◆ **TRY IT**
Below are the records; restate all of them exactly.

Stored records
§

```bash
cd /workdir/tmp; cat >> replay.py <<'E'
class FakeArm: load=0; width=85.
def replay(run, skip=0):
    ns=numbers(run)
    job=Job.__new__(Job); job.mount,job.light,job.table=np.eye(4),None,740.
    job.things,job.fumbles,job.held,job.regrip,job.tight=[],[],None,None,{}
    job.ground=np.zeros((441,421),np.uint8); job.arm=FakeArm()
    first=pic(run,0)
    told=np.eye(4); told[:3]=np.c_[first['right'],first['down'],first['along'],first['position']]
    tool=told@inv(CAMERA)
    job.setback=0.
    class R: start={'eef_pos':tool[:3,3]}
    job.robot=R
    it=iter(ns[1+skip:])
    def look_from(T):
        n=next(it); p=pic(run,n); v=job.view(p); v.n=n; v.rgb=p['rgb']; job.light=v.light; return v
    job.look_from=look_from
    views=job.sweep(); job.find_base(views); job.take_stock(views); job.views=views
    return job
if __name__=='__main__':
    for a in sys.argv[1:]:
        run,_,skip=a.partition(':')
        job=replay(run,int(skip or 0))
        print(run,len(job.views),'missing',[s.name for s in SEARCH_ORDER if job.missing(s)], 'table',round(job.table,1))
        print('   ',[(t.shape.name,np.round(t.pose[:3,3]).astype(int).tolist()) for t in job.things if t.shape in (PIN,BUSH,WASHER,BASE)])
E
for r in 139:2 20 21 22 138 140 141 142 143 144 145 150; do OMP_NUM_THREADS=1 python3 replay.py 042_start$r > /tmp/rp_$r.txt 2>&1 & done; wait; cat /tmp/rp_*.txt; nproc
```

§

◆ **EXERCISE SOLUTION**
```bash
cd /workdir/tmp; cat >> replay.py <<'E'
class FakeArm: load=0; width=85.
def replay(run, skip=0):
    ns=numbers(run)
    job=Job.__new__(Job); job.mount,job.light,job.table=np.eye(4),None,740.
    job.things,job.fumbles,job.held,job.regrip,job.tight=[],[],None,None,{}
    job.ground=np.zeros((441,421),np.uint8); job.arm=FakeArm()
    first=pic(run,0)
    told=np.eye(4); told[:3]=np.c_[first['right'],first['down'],first['along'],first['position']]
    tool=told@inv(CAMERA)
    job.setback=0.
    class R: start={'eef_pos':tool[:3,3]}
    job.robot=R
    it=iter(ns[1+skip:])
    def look_from(T):
        n=next(it); p=pic(run,n); v=job.view(p); v.n=n; v.rgb=p['rgb']; job.light=v.light; return v
    job.look_from=look_from
    views=job.sweep(); job.find_base(views); job.take_stock(views); job.views=views
    return job
if __name__=='__main__':
    for a in sys.argv[1:]:
        run,_,skip=a.partition(':')
        job=replay(run,int(skip or 0))
        print(run,len(job.views),'missing',[s.name for s in SEARCH_ORDER if job.missing(s)], 'table',round(job.table,1))
        print('   ',[(t.shape.name,np.round(t.pose[:3,3]).astype(int).tolist()) for t in job.things if t.shape in (PIN,BUSH,WASHER,BASE)])
E
for r in 139:2 20 21 22 138 140 141 142 143 144 145 150; do OMP_NUM_THREADS=1 python3 replay.py 042_start$r > /tmp/rp_$r.txt 2>&1 & done; wait; cat /tmp/rp_*.txt; nproc
```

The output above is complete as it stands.